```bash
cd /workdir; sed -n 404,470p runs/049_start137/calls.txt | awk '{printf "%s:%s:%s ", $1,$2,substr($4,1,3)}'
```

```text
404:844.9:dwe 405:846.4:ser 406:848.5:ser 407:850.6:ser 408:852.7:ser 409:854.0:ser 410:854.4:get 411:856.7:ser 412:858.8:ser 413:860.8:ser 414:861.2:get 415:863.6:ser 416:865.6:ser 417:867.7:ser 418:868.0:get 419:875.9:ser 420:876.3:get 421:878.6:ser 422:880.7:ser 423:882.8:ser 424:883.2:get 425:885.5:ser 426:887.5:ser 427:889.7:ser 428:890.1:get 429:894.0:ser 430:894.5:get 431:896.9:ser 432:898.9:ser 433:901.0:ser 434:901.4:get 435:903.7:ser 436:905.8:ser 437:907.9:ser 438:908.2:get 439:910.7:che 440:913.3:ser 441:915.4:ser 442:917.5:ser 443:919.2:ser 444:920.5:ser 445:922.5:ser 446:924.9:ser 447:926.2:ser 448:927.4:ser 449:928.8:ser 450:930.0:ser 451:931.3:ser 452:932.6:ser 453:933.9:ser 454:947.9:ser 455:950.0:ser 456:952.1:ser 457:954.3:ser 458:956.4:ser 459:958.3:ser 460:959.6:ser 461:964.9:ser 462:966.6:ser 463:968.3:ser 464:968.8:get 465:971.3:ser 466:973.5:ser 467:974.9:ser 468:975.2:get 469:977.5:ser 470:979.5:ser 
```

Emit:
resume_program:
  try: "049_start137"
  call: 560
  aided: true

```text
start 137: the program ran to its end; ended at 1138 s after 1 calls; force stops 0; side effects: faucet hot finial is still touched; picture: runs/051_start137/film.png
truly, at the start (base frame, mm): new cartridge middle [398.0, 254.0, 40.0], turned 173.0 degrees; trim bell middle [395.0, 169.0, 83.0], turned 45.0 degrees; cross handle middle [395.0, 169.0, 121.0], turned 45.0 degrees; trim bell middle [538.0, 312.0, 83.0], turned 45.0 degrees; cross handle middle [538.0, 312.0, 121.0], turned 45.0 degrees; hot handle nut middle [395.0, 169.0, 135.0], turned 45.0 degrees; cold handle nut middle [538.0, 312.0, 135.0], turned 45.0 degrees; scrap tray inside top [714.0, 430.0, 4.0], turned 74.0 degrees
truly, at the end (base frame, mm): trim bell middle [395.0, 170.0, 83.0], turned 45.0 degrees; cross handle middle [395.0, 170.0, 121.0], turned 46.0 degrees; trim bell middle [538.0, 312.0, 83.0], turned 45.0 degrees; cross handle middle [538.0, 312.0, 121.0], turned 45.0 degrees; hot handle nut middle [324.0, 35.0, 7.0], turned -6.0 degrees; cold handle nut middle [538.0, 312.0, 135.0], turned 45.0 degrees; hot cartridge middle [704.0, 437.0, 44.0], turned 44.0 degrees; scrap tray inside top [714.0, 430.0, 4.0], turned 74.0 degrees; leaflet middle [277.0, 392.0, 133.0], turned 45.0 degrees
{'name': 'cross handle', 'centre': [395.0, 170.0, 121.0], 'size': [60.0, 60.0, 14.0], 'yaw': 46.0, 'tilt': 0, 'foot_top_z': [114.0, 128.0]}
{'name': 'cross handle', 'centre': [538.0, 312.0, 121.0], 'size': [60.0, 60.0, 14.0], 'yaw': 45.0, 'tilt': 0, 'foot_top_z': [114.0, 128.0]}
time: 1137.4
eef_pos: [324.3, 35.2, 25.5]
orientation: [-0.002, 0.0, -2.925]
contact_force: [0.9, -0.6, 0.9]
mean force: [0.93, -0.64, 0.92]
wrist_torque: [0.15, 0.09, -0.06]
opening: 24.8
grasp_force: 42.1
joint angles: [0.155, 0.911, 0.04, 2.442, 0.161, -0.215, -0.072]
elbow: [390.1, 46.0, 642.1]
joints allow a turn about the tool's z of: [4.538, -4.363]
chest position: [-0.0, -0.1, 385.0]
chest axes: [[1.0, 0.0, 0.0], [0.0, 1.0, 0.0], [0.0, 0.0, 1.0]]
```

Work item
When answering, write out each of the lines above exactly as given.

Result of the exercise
```bash
cd /workdir; sed -n 404,470p runs/049_start137/calls.txt | awk '{printf "%s:%s:%s ", $1,$2,substr($4,1,3)}'
```

```text
404:844.9:dwe 405:846.4:ser 406:848.5:ser 407:850.6:ser 408:852.7:ser 409:854.0:ser 410:854.4:get 411:856.7:ser 412:858.8:ser 413:860.8:ser 414:861.2:get 415:863.6:ser 416:865.6:ser 417:867.7:ser 418:868.0:get 419:875.9:ser 420:876.3:get 421:878.6:ser 422:880.7:ser 423:882.8:ser 424:883.2:get 425:885.5:ser 426:887.5:ser 427:889.7:ser 428:890.1:get 429:894.0:ser 430:894.5:get 431:896.9:ser 432:898.9:ser 433:901.0:ser 434:901.4:get 435:903.7:ser 436:905.8:ser 437:907.9:ser 438:908.2:get 439:910.7:che 440:913.3:ser 441:915.4:ser 442:917.5:ser 443:919.2:ser 444:920.5:ser 445:922.5:ser 446:924.9:ser 447:926.2:ser 448:927.4:ser 449:928.8:ser 450:930.0:ser 451:931.3:ser 452:932.6:ser 453:933.9:ser 454:947.9:ser 455:950.0:ser 456:952.1:ser 457:954.3:ser 458:956.4:ser 459:958.3:ser 460:959.6:ser 461:964.9:ser 462:966.6:ser 463:968.3:ser 464:968.8:get 465:971.3:ser 466:973.5:ser 467:974.9:ser 468:975.2:get 469:977.5:ser 470:979.5:ser 
```

Emit:
resume_program:
  try: "049_start137"
  call: 560
  aided: true

```text
start 137: the program ran to its end; ended at 1138 s after 1 calls; force stops 0; side effects: faucet hot finial is still touched; picture: runs/051_start137/film.png
truly, at the start (base frame, mm): new cartridge middle [398.0, 254.0, 40.0], turned 173.0 degrees; trim bell middle [395.0, 169.0, 83.0], turned 45.0 degrees; cross handle middle [395.0, 169.0, 121.0], turned 45.0 degrees; trim bell middle [538.0, 312.0, 83.0], turned 45.0 degrees; cross handle middle [538.0, 312.0, 121.0], turned 45.0 degrees; hot handle nut middle [395.0, 169.0, 135.0], turned 45.0 degrees; cold handle nut middle [538.0, 312.0, 135.0], turned 45.0 degrees; scrap tray inside top [714.0, 430.0, 4.0], turned 74.0 degrees
truly, at the end (base frame, mm): trim bell middle [395.0, 170.0, 83.0], turned 45.0 degrees; cross handle middle [395.0, 170.0, 121.0], turned 46.0 degrees; trim bell middle [538.0, 312.0, 83.0], turned 45.0 degrees; cross handle middle [538.0, 312.0, 121.0], turned 45.0 degrees; hot handle nut middle [324.0, 35.0, 7.0], turned -6.0 degrees; cold handle nut middle [538.0, 312.0, 135.0], turned 45.0 degrees; hot cartridge middle [704.0, 437.0, 44.0], turned 44.0 degrees; scrap tray inside top [714.0, 430.0, 4.0], turned 74.0 degrees; leaflet middle [277.0, 392.0, 133.0], turned 45.0 degrees
{'name': 'cross handle', 'centre': [395.0, 170.0, 121.0], 'size': [60.0, 60.0, 14.0], 'yaw': 46.0, 'tilt': 0, 'foot_top_z': [114.0, 128.0]}
{'name': 'cross handle', 'centre': [538.0, 312.0, 121.0], 'size': [60.0, 60.0, 14.0], 'yaw': 45.0, 'tilt': 0, 'foot_top_z': [114.0, 128.0]}
time: 1137.4
eef_pos: [324.3, 35.2, 25.5]
orientation: [-0.002, 0.0, -2.925]
contact_force: [0.9, -0.6, 0.9]
mean force: [0.93, -0.64, 0.92]
wrist_torque: [0.15, 0.09, -0.06]
opening: 24.8
grasp_force: 42.1
joint angles: [0.155, 0.911, 0.04, 2.442, 0.161, -0.215, -0.072]
elbow: [390.1, 46.0, 642.1]
joints allow a turn about the tool's z of: [4.538, -4.363]
chest position: [-0.0, -0.1, 385.0]
chest axes: [[1.0, 0.0, 0.0], [0.0, 1.0, 0.0], [0.0, 0.0, 1.0]]
```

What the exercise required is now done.